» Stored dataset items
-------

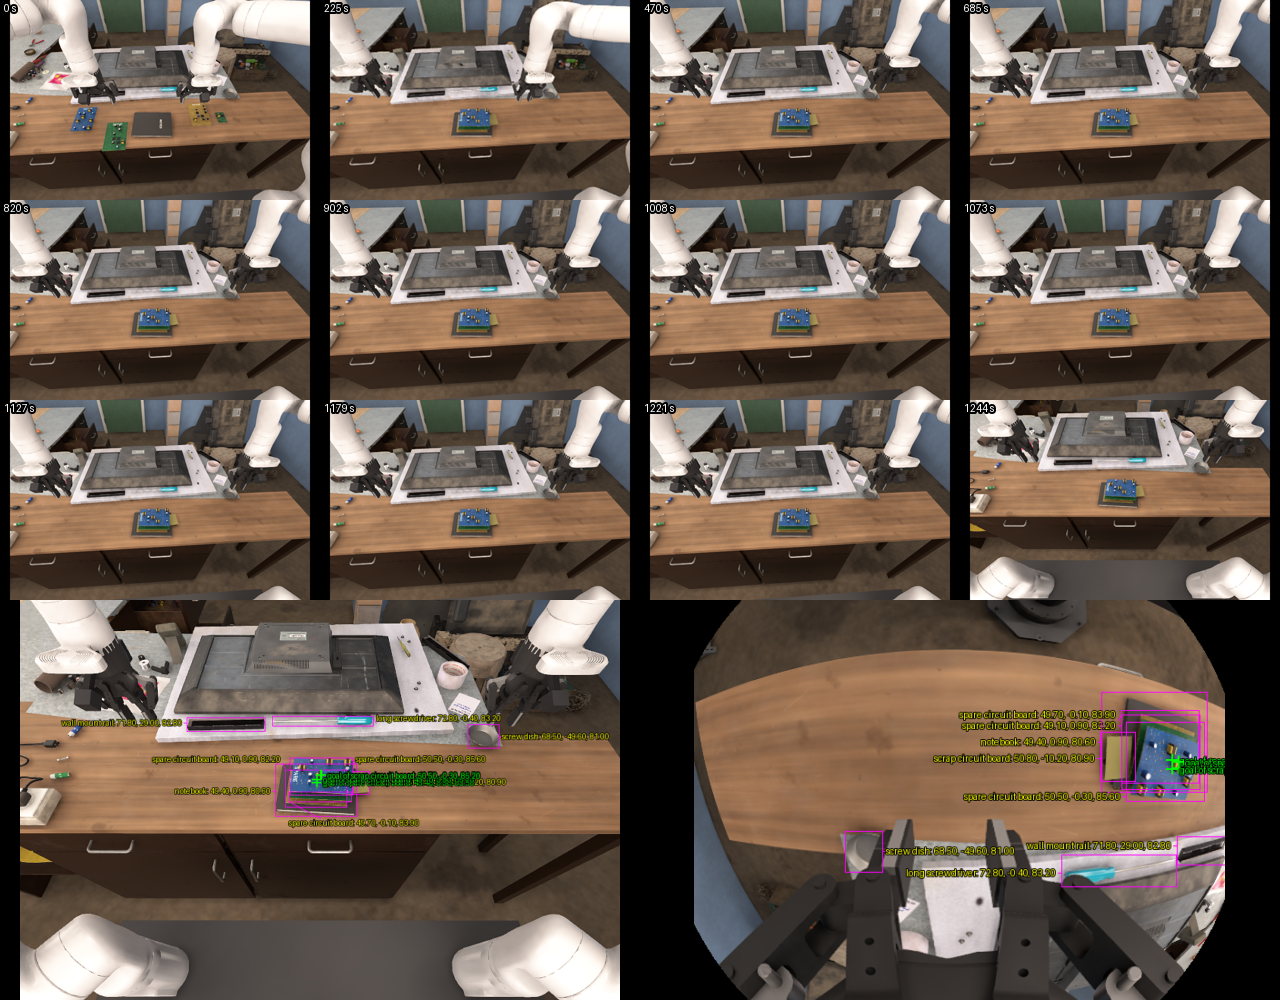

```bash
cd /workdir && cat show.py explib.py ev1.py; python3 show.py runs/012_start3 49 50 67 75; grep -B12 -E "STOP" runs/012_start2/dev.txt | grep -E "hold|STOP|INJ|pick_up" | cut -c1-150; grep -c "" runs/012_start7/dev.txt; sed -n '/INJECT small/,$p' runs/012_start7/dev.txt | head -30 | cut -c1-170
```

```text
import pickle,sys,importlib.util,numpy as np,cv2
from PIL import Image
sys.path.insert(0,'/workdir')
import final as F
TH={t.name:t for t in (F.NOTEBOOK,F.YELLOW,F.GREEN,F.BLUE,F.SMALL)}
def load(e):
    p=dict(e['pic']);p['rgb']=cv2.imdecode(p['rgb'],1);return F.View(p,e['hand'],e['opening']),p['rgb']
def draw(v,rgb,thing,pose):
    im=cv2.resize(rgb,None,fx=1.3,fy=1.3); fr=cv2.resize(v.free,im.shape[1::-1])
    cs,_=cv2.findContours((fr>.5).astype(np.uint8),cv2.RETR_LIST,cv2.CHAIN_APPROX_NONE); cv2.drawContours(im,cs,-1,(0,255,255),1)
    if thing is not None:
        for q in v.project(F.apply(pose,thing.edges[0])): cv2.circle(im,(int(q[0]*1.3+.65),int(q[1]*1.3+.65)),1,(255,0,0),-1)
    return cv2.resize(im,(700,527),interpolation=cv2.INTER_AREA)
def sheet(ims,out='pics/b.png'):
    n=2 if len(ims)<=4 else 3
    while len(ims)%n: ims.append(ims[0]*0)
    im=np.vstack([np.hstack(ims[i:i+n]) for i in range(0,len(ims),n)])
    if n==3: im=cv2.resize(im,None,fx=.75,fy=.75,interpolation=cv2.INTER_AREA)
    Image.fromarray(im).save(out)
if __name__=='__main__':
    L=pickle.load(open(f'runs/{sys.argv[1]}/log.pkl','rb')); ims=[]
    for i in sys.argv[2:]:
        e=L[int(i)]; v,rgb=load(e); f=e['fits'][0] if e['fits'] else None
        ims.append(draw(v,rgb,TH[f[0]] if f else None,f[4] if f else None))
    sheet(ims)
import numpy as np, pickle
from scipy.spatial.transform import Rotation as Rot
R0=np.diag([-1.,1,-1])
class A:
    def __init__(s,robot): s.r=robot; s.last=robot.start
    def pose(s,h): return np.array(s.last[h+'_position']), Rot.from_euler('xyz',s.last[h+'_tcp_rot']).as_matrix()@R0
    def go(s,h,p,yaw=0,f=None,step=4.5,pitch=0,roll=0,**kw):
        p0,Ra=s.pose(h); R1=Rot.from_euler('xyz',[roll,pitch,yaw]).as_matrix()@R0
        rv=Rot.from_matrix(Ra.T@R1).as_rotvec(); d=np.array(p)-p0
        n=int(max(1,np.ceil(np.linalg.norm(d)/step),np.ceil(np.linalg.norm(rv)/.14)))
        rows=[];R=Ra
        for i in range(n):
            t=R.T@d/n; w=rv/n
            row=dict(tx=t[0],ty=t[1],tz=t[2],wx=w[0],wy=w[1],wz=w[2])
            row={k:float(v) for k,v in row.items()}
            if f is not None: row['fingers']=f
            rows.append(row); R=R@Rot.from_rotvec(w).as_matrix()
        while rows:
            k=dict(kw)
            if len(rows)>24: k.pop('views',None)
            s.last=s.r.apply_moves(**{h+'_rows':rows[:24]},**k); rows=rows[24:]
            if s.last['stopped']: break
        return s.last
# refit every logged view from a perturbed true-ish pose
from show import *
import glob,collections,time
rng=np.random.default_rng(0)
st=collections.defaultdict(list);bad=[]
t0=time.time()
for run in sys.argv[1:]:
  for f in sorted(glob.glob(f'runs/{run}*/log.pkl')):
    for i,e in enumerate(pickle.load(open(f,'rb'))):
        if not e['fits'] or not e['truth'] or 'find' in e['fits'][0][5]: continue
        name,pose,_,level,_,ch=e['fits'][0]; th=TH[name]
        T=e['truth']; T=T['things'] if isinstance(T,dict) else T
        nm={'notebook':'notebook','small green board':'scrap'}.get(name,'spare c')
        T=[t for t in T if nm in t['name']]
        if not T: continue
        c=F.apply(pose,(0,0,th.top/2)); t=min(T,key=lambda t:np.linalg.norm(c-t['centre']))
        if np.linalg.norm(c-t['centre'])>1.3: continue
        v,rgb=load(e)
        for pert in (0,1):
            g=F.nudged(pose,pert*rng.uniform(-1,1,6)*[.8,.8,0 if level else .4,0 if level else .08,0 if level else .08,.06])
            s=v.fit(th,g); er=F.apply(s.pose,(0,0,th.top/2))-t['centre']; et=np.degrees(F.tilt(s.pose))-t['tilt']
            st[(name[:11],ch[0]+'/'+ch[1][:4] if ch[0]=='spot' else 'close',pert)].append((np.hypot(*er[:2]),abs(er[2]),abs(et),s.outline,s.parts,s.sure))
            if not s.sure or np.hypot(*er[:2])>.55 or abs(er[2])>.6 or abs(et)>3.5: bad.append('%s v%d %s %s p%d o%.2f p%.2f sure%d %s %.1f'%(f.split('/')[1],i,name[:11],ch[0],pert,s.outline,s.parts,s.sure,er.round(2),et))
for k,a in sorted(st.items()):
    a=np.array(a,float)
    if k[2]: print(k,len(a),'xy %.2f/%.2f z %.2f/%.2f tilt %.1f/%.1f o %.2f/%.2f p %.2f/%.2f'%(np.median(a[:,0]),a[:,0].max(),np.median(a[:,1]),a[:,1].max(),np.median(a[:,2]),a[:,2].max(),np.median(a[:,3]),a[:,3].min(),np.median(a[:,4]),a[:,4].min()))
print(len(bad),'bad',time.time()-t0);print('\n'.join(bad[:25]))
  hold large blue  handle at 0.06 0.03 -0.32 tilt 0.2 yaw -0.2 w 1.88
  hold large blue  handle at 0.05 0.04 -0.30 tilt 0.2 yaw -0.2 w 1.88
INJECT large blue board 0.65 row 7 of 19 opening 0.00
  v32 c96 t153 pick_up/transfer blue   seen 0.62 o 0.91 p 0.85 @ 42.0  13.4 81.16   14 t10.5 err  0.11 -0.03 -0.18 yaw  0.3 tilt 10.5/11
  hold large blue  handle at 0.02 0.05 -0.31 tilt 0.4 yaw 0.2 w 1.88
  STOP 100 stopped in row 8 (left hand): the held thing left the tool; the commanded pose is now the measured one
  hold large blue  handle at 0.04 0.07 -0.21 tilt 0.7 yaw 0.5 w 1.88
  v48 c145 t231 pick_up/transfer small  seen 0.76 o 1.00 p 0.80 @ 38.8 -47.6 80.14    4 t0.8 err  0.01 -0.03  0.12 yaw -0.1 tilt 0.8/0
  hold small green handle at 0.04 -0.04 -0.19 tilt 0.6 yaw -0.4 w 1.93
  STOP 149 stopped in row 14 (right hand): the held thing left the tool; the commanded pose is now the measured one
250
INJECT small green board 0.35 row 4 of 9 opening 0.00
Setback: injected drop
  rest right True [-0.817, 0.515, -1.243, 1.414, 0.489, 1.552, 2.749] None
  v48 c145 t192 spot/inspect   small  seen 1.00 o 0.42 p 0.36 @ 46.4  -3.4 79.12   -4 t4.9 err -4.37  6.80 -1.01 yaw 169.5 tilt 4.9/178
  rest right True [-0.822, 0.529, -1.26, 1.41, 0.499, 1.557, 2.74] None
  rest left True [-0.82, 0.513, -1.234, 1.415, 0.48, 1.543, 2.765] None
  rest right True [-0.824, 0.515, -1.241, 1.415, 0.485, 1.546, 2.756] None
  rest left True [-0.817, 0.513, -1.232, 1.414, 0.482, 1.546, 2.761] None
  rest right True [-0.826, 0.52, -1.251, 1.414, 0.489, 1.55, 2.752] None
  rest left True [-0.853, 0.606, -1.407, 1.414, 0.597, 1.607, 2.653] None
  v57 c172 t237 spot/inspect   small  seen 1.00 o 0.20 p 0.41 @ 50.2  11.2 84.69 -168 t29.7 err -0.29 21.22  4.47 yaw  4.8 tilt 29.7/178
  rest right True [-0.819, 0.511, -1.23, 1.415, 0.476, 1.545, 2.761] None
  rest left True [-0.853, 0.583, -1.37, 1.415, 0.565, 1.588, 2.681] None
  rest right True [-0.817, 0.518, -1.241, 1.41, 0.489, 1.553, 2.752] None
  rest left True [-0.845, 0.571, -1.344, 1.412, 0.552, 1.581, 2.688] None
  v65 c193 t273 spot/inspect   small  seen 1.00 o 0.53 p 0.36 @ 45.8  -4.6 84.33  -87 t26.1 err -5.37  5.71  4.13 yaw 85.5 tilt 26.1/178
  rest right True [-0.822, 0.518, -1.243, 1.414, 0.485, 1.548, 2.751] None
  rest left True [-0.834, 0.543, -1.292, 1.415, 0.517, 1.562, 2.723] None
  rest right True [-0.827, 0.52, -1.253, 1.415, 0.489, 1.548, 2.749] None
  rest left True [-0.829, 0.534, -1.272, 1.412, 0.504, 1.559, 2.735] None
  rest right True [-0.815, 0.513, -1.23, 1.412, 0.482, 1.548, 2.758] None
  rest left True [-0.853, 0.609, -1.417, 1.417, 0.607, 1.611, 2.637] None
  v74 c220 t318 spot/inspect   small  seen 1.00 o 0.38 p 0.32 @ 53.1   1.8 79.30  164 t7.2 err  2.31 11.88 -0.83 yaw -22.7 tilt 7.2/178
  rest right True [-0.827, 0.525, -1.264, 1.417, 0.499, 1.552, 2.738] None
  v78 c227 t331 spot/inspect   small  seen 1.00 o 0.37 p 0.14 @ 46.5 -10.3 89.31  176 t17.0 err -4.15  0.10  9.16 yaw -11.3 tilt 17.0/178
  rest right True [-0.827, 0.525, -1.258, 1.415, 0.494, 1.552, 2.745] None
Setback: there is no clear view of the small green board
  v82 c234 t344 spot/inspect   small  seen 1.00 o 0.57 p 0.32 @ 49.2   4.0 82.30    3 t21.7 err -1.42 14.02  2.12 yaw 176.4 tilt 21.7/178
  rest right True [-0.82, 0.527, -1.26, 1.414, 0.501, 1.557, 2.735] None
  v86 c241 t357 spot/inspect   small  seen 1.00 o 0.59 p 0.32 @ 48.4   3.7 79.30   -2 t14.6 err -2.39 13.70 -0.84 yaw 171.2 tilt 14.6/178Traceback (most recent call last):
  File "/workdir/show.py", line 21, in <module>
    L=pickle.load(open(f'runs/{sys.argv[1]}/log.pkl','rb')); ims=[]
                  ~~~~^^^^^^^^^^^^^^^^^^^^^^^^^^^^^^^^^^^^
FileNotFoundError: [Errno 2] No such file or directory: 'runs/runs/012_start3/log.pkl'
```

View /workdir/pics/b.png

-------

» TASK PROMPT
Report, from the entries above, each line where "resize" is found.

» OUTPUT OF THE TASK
    im=cv2.resize(rgb,None,fx=1.3,fy=1.3); fr=cv2.resize(v.free,im.shape[1::-1])
    return cv2.resize(im,(700,527),interpolation=cv2.INTER_AREA)
    if n==3: im=cv2.resize(im,None,fx=.75,fy=.75,interpolation=cv2.INTER_AREA)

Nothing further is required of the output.